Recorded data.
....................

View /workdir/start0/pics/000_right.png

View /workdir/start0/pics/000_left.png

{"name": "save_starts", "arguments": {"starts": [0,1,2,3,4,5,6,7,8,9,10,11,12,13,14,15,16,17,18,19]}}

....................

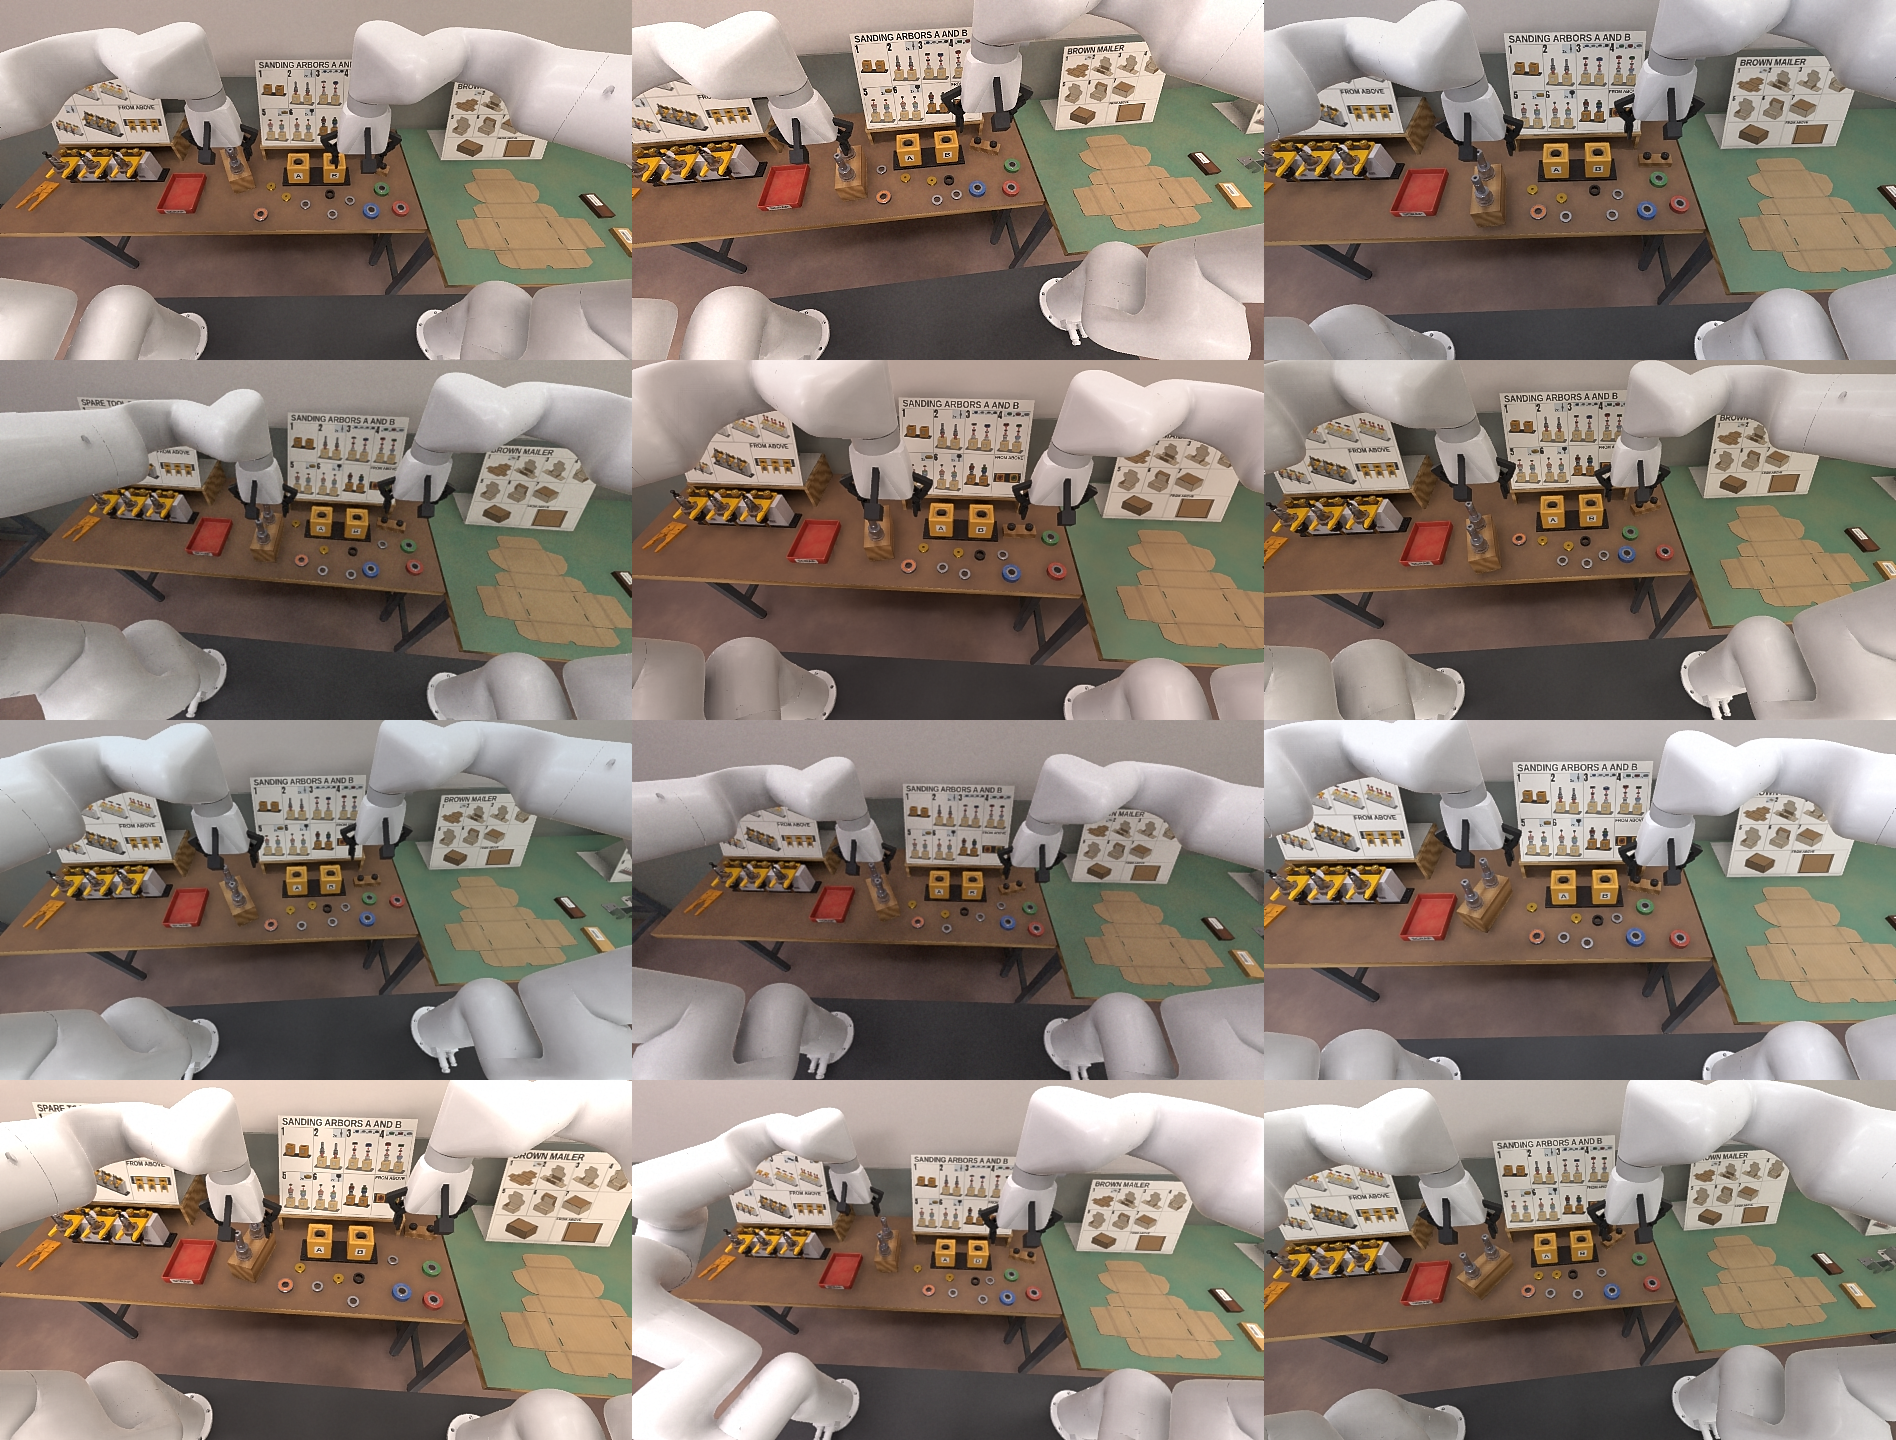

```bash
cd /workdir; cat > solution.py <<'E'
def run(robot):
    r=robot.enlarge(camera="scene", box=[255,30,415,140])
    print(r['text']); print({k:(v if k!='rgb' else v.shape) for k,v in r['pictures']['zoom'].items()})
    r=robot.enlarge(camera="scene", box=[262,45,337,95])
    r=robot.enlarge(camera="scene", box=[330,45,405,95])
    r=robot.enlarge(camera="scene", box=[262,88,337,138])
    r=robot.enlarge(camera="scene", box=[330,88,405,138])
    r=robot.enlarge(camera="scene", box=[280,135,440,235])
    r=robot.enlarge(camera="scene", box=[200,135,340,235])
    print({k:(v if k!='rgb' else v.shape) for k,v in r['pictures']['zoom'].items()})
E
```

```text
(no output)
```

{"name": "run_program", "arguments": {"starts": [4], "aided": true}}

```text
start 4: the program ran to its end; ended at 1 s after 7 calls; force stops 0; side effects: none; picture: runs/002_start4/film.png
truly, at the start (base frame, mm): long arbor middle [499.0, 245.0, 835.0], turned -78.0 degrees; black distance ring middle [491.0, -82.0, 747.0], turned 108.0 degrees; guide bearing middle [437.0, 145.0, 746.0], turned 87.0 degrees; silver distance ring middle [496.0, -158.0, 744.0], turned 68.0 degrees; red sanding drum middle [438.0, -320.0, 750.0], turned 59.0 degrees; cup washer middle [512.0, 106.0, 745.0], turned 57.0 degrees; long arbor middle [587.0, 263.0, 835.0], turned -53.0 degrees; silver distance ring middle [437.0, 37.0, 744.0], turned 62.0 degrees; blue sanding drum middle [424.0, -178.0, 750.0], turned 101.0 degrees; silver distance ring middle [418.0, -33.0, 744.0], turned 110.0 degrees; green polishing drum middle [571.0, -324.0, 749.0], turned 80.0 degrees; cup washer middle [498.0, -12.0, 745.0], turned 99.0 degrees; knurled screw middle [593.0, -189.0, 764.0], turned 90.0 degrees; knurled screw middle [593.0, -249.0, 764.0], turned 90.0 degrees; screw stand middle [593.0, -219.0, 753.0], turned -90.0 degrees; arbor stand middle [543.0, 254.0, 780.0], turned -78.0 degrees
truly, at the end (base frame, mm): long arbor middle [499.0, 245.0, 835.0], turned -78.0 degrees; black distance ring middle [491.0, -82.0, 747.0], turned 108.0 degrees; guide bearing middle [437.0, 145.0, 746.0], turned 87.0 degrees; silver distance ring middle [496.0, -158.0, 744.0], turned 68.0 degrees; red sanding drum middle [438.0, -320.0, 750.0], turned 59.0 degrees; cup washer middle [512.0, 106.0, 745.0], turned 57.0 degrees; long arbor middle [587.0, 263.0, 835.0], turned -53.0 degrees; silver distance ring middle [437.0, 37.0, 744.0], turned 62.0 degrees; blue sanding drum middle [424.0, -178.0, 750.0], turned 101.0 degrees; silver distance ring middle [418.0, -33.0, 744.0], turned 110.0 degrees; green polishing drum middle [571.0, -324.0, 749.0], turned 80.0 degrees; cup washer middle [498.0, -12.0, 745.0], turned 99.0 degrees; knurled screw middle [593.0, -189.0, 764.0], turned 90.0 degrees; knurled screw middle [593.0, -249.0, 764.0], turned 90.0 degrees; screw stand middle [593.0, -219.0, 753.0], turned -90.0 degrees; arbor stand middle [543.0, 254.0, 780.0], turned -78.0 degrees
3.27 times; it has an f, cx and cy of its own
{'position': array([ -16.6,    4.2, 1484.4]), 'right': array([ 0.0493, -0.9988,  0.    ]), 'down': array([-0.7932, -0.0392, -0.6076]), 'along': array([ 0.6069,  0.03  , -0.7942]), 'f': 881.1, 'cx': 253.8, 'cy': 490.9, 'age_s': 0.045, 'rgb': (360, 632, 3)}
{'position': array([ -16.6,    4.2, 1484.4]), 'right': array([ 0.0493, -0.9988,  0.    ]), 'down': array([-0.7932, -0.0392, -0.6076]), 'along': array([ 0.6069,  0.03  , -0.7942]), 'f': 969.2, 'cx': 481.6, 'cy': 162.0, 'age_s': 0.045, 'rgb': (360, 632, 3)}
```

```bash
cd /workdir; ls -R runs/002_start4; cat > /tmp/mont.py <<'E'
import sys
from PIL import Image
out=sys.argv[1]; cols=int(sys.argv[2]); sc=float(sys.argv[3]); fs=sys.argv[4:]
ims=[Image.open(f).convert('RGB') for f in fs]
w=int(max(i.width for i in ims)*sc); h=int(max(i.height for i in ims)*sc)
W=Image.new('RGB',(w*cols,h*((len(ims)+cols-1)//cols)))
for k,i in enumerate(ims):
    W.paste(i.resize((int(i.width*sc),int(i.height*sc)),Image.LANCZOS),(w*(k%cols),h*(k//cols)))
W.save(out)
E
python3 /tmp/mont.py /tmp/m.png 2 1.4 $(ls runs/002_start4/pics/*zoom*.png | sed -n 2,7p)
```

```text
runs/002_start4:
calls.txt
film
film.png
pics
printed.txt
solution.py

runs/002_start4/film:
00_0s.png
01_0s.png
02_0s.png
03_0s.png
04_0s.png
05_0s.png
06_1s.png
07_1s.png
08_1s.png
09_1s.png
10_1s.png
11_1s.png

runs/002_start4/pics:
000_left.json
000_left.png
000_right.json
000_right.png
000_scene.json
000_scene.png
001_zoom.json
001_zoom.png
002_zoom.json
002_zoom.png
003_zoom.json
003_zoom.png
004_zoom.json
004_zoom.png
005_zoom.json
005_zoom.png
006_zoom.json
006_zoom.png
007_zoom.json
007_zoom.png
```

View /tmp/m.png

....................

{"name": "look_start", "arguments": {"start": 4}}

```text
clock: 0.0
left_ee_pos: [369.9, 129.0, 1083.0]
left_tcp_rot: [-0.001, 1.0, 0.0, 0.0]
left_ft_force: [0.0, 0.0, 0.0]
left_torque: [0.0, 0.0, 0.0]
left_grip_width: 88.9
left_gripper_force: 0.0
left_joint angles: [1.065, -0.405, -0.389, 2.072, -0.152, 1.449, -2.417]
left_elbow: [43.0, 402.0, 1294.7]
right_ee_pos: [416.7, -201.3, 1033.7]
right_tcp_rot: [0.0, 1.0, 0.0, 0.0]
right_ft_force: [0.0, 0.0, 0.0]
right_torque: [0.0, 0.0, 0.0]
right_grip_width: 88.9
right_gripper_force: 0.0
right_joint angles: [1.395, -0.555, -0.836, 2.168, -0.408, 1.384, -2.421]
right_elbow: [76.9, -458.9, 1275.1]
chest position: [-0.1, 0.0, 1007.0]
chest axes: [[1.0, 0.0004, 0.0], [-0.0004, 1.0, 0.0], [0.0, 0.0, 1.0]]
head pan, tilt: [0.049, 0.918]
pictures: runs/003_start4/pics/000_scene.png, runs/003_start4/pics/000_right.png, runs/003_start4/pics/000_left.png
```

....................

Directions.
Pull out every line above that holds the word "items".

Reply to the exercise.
    print(r['text']); print({k:(v if k!='rgb' else v.shape) for k,v in r['pictures']['zoom'].items()})
    print({k:(v if k!='rgb' else v.shape) for k,v in r['pictures']['zoom'].items()})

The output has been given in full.